During December 2020, the first vaccines for Sars-Cov2 were released to the general public. These vaccines were special, not only because they were helping combat one of the worst global pandemics in the past century, but also because they were based on a revolutionary technique, CRISPR or clustered regularly interspaced short palindromic repeats of DNA. Walter Isaacson’s book Code Breaker, discusses the discovery of CRISPR and what it entails.
Isaacson opens the book with the childhood of Jennifer Doudna, one of the major contributors to CRISPR technology. Code Breakers introduced the wild world of the microbiome.

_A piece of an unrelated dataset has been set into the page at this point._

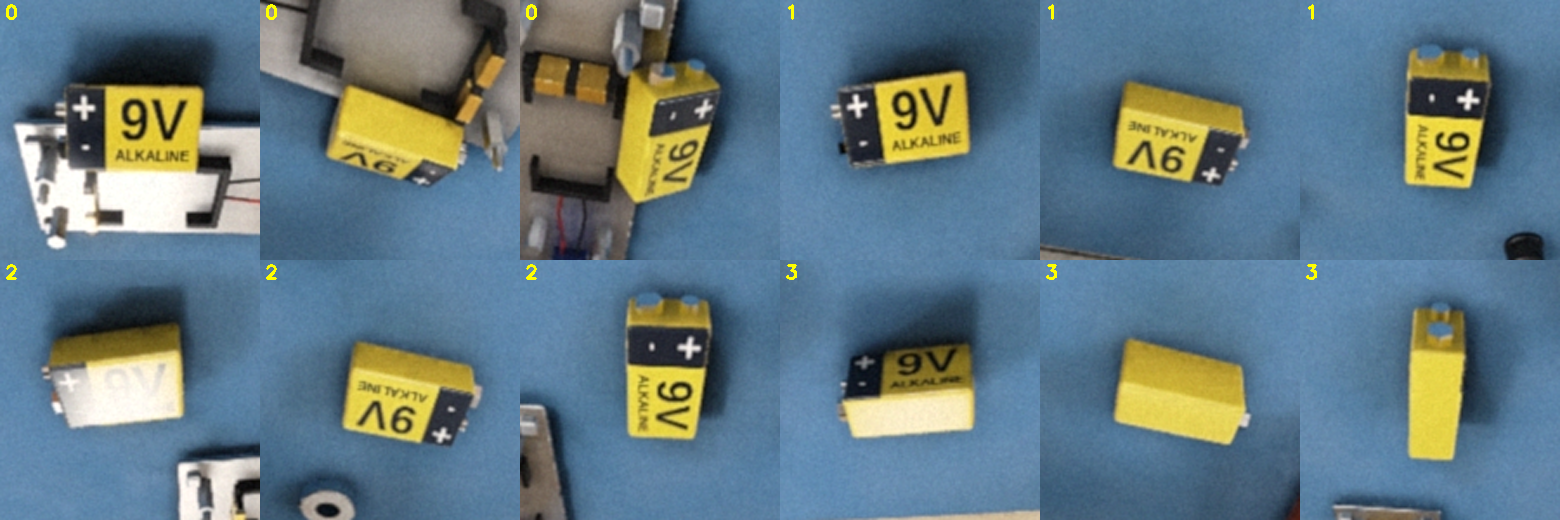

Every day on the cellular level, bacteria and viruses wage a genetic arms race for survival. In this fight, bacteria have developed CRISPR, which can learn the genetic code of viruses and incorporate RNA into their own genetic codes. These new strands of DNA can be transcribed into short segments of RNA which help the bacterial cell fight viruses they have previously encountered. As a result, viruses find new ways to avoid and defeat the CRISPR system, while the CRISPR system follows suit in improvements. Because of this,certain bacteria have become incredibly efficient at dissecting viral codes, and are nearly immune to these viruses.
Upon discovering this phenomena, scientists were intrigued by CRISPR’s potential for gene editing. Code Breaker goes on to detail the search for the components to the biological tool that has the potential to change lives. Of course, scientists are never content with merely discovering how something works, the next step in CRISPR was incorporating it into eukaryotic cell gene editing. The book is disappointingly short on this section with the focus of these chapters not on the discovery of technology, but rather on the legal fight for who invented the process.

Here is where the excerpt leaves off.